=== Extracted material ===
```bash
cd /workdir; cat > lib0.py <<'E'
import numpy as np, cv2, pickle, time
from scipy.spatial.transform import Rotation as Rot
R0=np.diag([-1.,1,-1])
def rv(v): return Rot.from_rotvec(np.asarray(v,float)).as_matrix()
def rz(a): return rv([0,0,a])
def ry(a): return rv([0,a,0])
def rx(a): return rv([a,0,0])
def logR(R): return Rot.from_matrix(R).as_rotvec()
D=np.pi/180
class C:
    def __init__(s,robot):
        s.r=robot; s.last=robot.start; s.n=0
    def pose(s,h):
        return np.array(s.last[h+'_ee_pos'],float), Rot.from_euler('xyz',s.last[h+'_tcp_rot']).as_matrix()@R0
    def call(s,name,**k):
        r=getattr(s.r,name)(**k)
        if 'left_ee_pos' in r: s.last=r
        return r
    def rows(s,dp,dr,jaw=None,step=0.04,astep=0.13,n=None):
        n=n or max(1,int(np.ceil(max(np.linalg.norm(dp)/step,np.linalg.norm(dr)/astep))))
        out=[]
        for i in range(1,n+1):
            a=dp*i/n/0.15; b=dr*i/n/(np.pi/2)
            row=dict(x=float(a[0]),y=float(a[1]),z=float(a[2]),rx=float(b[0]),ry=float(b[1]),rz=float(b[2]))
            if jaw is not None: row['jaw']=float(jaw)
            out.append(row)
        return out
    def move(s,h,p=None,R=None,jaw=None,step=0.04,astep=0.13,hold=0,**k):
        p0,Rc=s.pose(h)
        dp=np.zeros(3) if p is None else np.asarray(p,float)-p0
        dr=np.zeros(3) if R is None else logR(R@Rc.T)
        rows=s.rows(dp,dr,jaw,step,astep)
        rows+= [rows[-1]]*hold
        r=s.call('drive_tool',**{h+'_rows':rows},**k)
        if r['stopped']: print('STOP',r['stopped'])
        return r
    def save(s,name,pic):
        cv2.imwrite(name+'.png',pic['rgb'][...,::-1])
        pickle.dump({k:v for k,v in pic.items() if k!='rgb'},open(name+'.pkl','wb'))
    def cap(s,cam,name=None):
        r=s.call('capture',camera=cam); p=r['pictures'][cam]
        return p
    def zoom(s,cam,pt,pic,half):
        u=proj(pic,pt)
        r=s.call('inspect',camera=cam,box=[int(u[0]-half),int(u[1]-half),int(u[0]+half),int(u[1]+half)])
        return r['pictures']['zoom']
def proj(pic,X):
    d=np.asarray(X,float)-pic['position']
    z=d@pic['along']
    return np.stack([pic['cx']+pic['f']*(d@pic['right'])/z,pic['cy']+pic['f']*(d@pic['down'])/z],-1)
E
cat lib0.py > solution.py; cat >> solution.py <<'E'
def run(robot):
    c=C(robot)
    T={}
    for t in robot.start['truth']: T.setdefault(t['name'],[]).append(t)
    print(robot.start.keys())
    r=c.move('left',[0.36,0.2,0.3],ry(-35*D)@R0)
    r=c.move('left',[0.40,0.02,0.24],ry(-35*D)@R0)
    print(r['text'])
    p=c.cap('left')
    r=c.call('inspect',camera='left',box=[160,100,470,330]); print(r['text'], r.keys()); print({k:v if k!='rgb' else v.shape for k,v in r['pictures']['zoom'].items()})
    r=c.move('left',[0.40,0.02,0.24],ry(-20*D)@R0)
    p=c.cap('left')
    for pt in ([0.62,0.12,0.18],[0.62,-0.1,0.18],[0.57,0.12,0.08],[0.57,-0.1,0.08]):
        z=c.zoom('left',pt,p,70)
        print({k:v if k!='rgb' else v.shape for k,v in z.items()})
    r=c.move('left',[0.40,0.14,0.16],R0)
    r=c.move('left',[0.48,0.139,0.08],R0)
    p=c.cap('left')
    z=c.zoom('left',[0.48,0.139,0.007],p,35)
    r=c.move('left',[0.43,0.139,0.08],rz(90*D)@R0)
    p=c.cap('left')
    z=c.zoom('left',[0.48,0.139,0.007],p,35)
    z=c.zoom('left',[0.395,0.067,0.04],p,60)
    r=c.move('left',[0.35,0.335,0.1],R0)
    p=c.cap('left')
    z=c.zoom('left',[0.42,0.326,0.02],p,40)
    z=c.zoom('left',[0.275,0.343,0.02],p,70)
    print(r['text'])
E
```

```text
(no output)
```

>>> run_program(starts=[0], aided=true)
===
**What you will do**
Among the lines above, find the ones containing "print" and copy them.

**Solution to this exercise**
        if r['stopped']: print('STOP',r['stopped'])
    print(robot.start.keys())
    print(r['text'])
    r=c.call('inspect',camera='left',box=[160,100,470,330]); print(r['text'], r.keys()); print({k:v if k!='rgb' else v.shape for k,v in r['pictures']['zoom'].items()})
        print({k:v if k!='rgb' else v.shape for k,v in z.items()})
    print(r['text'])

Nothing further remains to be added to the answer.